Problem gambling is a blight on people’s lives that often passes under the radar. Perhaps it’s because, unlike drink or drug addiction, its negative effects are less physically apparent, or perhaps the “it could be you” positivity and champagne-popping lucky winners brainwash us to the downside. But ask anyone who’s ever worked in a betting shop, or anyone who’s ever been close to a gambler, and they’ll tell you. It can be deadly; sometimes, as in All of Me, literally.

Gareth, our protagonist in this one man play, is the classic beta male beloved of British sitcoms like Dear John and Ever Decreasing Circles. He’s the small man, the man for whom life hasn’t rolled easy, the man always on the receiving end. Here, in an excellent portrayal by Tommy Burgess, he hits you like Leonard Rossiter playing Tim from The Office. His boss’s name, Derrick Wentworth, and the company he works for, Prime Travels, only add to this vibe. It does make the play quite difficult to locate in time, though. With Gareth’s clothes and ‘tache taken into account as well, you’d think we were in the 70s, if it weren’t for the laptops and online gambling sites. Gareth also looks older than his years and is hard to place. He could be anything from a prematurely aged 20-something to a middle-aged mummy’s boy.

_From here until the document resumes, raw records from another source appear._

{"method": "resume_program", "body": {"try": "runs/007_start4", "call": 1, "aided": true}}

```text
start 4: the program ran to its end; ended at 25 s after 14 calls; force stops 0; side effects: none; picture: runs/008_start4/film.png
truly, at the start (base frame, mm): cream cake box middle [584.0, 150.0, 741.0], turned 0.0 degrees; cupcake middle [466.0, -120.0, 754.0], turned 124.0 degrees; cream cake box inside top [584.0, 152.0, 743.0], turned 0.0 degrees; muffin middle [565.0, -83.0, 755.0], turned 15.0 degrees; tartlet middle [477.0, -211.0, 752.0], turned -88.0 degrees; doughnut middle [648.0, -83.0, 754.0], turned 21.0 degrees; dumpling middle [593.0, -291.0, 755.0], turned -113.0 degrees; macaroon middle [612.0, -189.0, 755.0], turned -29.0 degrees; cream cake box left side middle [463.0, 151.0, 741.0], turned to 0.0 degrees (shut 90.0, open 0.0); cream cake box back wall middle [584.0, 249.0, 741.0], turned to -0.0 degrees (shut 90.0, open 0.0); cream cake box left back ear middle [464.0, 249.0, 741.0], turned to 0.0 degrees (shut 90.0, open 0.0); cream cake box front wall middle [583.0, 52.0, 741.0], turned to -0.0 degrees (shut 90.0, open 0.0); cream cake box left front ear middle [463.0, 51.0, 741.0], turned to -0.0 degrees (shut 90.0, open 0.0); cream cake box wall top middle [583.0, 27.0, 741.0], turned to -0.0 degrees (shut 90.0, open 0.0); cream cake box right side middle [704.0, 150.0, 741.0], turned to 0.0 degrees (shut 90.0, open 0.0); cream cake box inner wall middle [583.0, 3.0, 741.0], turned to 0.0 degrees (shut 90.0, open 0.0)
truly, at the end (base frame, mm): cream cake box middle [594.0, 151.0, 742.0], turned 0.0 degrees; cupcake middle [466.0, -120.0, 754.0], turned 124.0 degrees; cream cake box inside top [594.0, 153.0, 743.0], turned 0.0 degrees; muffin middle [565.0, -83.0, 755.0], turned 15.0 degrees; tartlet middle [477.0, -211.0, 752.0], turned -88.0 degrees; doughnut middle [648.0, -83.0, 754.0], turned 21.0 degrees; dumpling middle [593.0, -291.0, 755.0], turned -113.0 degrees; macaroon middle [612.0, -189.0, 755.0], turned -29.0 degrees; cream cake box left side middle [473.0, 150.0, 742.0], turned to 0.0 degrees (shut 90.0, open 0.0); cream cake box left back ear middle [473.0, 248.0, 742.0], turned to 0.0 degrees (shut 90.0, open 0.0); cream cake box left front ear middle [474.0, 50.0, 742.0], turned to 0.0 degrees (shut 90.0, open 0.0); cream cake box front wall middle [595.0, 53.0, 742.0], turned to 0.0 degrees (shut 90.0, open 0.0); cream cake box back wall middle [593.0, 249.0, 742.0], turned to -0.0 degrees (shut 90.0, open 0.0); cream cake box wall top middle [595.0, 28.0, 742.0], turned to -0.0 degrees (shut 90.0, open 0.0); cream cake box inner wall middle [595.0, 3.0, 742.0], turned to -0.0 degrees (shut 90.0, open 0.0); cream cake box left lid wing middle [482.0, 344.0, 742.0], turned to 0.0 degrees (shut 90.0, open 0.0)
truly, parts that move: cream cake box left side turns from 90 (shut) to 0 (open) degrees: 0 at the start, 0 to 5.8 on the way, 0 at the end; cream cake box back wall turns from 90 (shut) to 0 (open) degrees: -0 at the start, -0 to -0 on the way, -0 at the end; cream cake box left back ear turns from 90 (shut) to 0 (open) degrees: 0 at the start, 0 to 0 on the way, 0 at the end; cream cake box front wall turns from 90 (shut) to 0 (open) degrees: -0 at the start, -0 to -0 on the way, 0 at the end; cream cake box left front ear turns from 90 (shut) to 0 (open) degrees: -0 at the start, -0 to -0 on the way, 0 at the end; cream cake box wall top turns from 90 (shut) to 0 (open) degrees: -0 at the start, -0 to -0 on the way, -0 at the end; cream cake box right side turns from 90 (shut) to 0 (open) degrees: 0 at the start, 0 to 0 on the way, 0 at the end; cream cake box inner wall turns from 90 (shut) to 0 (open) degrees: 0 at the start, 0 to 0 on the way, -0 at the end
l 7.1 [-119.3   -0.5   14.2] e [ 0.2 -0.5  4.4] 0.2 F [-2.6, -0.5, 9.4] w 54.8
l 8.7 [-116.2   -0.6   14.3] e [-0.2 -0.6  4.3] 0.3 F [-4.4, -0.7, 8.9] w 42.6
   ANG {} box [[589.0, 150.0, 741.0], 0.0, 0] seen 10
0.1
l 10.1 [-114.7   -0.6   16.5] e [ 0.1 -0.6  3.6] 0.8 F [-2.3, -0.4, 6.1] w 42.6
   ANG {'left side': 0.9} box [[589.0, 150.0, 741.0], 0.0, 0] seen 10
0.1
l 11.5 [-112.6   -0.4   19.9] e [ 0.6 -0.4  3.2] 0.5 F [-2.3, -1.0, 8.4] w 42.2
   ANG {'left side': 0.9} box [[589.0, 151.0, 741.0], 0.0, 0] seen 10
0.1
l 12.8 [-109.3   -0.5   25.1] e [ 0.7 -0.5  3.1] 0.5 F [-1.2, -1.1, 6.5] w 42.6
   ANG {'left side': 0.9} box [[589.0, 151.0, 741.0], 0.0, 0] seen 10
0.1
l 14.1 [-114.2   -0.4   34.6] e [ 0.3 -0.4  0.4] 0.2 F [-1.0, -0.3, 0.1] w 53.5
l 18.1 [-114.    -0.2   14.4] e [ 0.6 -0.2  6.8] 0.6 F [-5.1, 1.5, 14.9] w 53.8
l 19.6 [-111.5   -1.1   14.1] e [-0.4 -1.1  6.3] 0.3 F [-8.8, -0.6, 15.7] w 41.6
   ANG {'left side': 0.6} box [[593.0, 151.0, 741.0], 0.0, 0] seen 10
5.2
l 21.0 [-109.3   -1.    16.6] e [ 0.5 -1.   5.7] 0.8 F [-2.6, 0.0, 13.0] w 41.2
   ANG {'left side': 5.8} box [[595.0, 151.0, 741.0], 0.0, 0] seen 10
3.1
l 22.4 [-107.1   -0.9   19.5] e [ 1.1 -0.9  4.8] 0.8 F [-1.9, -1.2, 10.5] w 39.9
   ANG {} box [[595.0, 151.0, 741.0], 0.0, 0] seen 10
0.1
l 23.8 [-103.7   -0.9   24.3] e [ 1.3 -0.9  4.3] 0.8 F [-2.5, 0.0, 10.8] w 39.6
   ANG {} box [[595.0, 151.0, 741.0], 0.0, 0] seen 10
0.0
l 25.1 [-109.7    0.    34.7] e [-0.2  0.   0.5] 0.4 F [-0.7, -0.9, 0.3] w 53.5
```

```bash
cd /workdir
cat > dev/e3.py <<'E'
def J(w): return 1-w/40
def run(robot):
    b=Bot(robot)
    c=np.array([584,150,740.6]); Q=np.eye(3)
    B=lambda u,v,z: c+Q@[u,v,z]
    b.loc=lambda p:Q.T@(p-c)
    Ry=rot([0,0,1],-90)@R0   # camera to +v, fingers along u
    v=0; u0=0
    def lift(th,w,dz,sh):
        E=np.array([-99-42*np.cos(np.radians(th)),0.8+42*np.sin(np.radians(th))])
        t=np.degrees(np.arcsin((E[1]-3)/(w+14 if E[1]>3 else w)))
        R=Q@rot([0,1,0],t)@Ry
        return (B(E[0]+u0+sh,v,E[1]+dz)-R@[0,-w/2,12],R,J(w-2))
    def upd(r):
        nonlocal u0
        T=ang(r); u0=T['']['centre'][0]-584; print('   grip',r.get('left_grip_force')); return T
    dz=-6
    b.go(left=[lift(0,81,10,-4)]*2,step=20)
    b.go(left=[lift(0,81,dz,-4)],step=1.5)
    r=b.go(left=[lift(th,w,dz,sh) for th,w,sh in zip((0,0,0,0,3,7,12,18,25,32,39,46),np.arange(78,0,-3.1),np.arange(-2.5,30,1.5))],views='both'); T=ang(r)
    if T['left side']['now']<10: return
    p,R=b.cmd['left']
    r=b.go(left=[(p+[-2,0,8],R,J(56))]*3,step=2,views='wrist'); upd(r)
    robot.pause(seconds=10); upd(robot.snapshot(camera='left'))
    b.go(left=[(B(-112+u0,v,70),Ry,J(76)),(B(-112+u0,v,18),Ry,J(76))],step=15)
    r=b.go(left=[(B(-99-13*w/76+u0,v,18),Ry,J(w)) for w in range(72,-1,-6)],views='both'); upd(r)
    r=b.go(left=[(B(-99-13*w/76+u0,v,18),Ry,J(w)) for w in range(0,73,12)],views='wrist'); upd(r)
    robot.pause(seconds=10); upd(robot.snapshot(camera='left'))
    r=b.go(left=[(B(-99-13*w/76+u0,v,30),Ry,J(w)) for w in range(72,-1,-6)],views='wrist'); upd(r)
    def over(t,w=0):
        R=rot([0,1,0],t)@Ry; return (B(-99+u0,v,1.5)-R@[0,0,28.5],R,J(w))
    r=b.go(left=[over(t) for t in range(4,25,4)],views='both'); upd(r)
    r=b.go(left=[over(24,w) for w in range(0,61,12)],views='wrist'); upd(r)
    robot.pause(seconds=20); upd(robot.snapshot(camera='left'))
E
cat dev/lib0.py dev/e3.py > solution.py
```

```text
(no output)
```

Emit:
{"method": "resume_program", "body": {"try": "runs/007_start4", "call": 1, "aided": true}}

We soon learn of the sadnesses in Gareth’s life – he’s been sacked, and his Dad’s no longer with us. At first, the gambling seems a positive distraction from that. His gambling strategy he got from his Dad, and he’s positive that if he sticks with it, fortune will soon come his way. Unfortunately, that single-mindedness is a common characteristic of both very successful gamblers, the handful that there are, and the doomed addicts who will follow their belief off a cliff. It emerges just how linked all the aspects of Gareth’s life are, and credit is due to writer Martin Brett not only for his insight into the gambling mentality, but the subtlety with which it is introduced.

Equally of note is Nicola Ralph’s design and Liz Bacon’s direction. The deceptively simple set is made from office packing boxes, but very clever use is made of them. The contents double as both physical objects and Gareth’s mental clutter. Frequently, Gareth will unveil something from them. From beneath the lids, he unravels hand-drawn pictures of “friends” from the bookies at one point; othertimes the boxes are spilt to send poker chips scattering across the stage. It all feels very natural, and the metaphor of his disintegrating life isn’t hammered home, even as the set becomes increasingly chaotic.

There probably isn’t time in the forty minutes to trace the full extent of a problem gambler’s self-deceptions. The occasional euphoria is underplayed, and the play covers many different types of gambling – horses, online poker, fruit machines – in brief bursts, without lingering quite long enough to capture the full dead-eyed, hollowed-out, repetitive horror of a man churning a month’s rent into a machine. We get flavour enough though.

Then, just as you’re wondering where the tension and resolution is going to come in this otherwise very affecting character study, a dark twist hits you out of nowhere. Even having watched Gareth falling apart, it’s a surprise, but a well-considered one, that it comes to the end it does.

There is much to admire about this well-crafted play, where writing, acting, design and direction come together in a very satisfying manner for an interesting purpose. Tantalisingly though, it feels there could be even more to say if it were longer.